The IT industry is one that is known for its buzz words. As new technologies come on the scene, they are heard on everyone’s lips and looked to as panaceas for everything that troubles organizations. The latest word to capture the tech community’s imagination is service oriented architecture. “SOA redefines the way internal systems are built, and how internal and external systems interact,” says Michael Kuhbock, co-chairman and founder of the Integration Consortium.
But not everyone is looking to SOA to transform the way they approach their IT systems. Farm Credit Canada (FCC), for example, is taking a piecemeal approach to SOA and adopting it only where it makes sense for the Regina-based organization.
“We approach it on an as-need-be basis,” says FCC’s principal application architect Greg Hutchinson.
The federal Crown corporation has long taken an object-oriented approach to development. It is a solution that has worked, says Hutchinson, so he sees no reason to abandon the approach.
“We start with an object-oriented point of view, but when we need it to communicate with others, then we put SOA on top of that. If we don’t have a need for the service yet, then we don’t publish it.”

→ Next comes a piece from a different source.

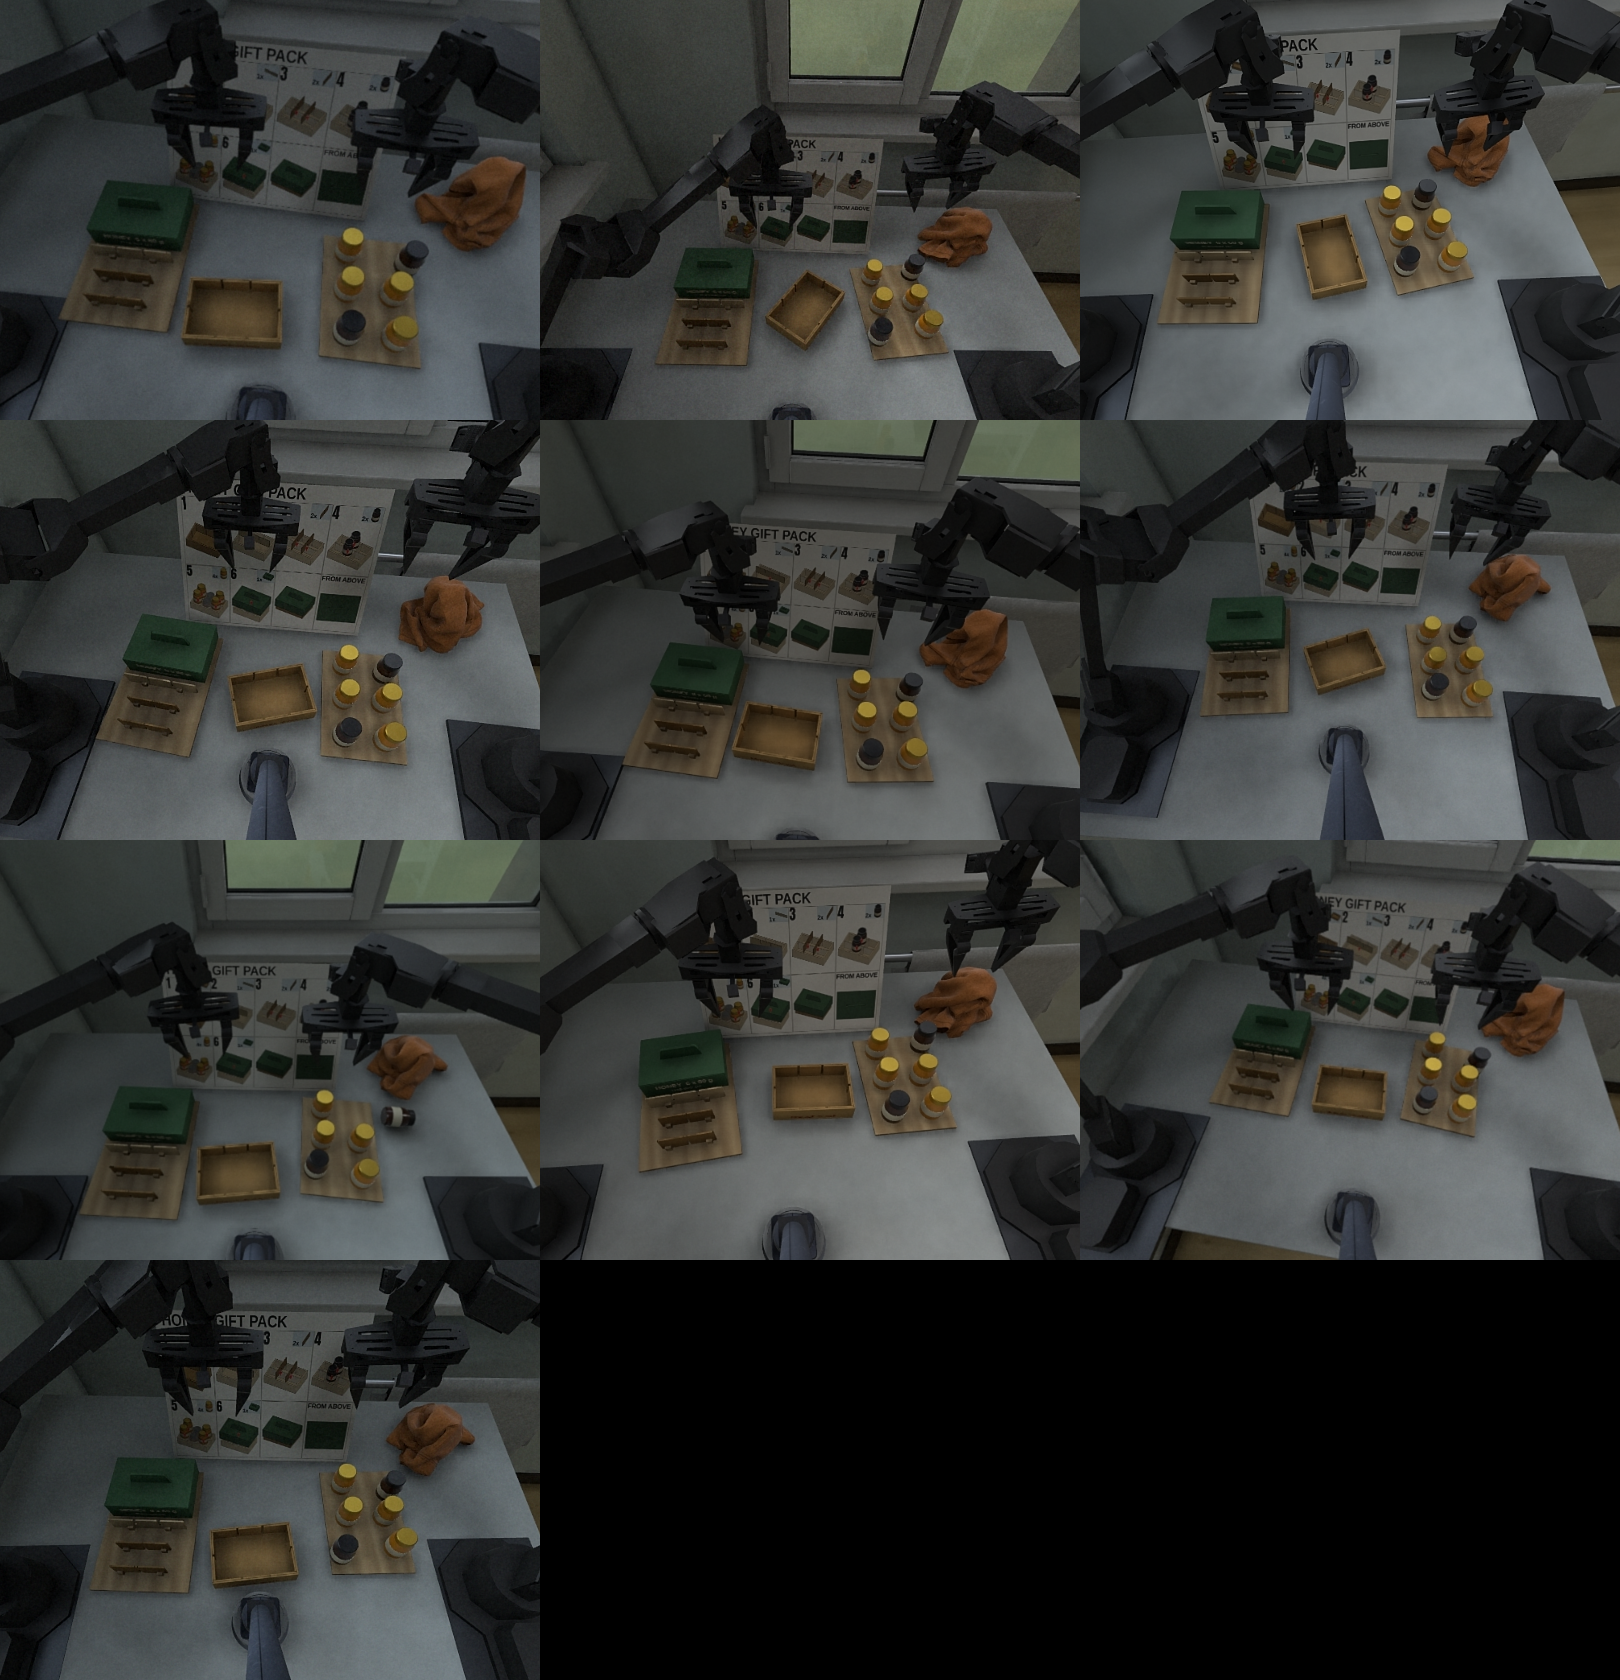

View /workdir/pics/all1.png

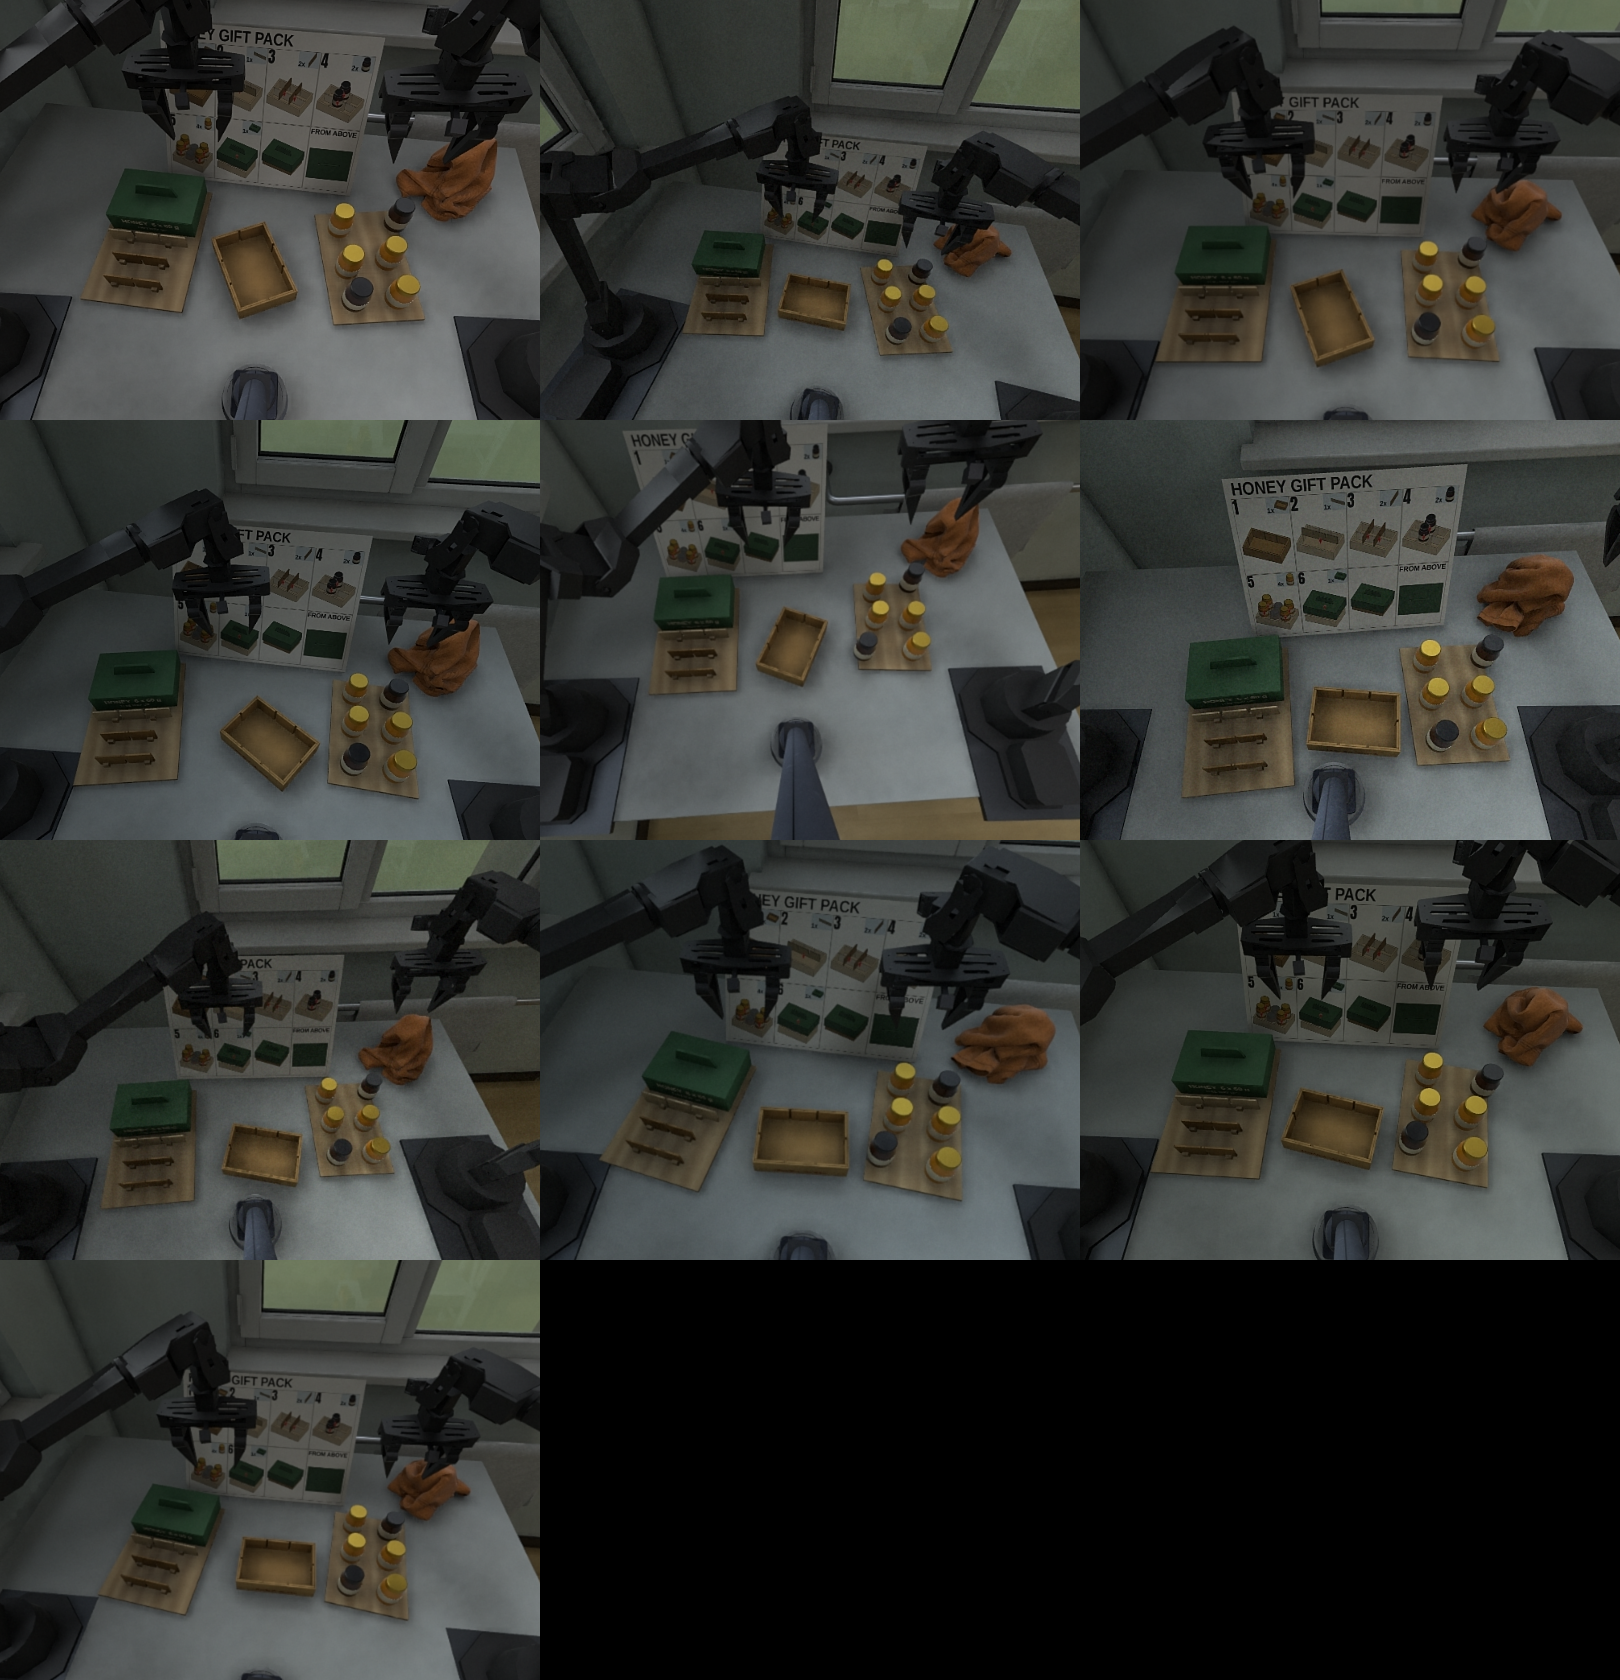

One of the main benefits of service oriented architecture, says Hutchinson, is that it is language- agnostic.
The FCC is not ready to switch over from a design approach that has worked well for it in the past, he says.
Object-oriented (OO) design has many benefits, he says. It’s possible to make changes to one component without changing everything else, and it’s easy to find a piece of functionality and reuse it, he says.
“Where some of that breaks down is where you have inter-language communications.”
That’s when the FCC turns to SOA. It can gain the best of both worlds by putting a SOA layer on top of the OO layer, he says.
“There’s some good stuff to (SOA). But it’s not the end-all and be-all of everything yet,” he says. “My personal feeling is that it’s a bit over-sold.” Each generation has a technology that purports to be a cure-all, he says.
“But they don’t displace good programming practices.”
Reuse, recycle While language interoperability is the main draw to SOA for some companies, for others, its the promise of software reusability. This is exactly what one sports retailer was after when it deployed its product equipment information system using Web services.
The specs for the sports equipment sold by Broli La Source du Sport (Brolisport), a St-Hyacinthe, Que.-based sports equipment seller are very complex, says owner Andre Brochu. Employees need to know a lot of technical information about the items, which includes equipment such as skis, snowboards and bicycles.
Rather than build a one-off product for its point-of-sale devices, Brolisport worked with Montréal-based Dakis Decision Systems Inc. to build a multi-tiered system using Microsoft’s .Net platform.
The first tier, says Philippe Hugron, Dakis’ president, is the client tier. The second tier is the server application, which is the software running the decision system. It gives back the product and decision information to the client. The third tier is the database tier, a SQL database on which all of the information is stored about Brolisport equipment.
Microsoft’s .Net sits between the three tiers.
This approach makes it easier for other devices to access the second and third tiers.
Brolisport recently rolled out the service to Pocket PCs so that sales reps could get easy access to product information.
“The goal is to get the information on the Pocket PC, and better than that, to get inventory information — whether it’s on the floor, whether we have the right size for the customer, and all the technical information,” Brochu says. “The same thing we have on the screen, we have on the Pocket PC.”
The next step, says Brochu, is to create an e-catalog. Much of the code needed to create it — access to inventory and product information — will already be created, thanks to the ability to reuse existing software services. But the online sales capabilities will have to be added, Brochu says.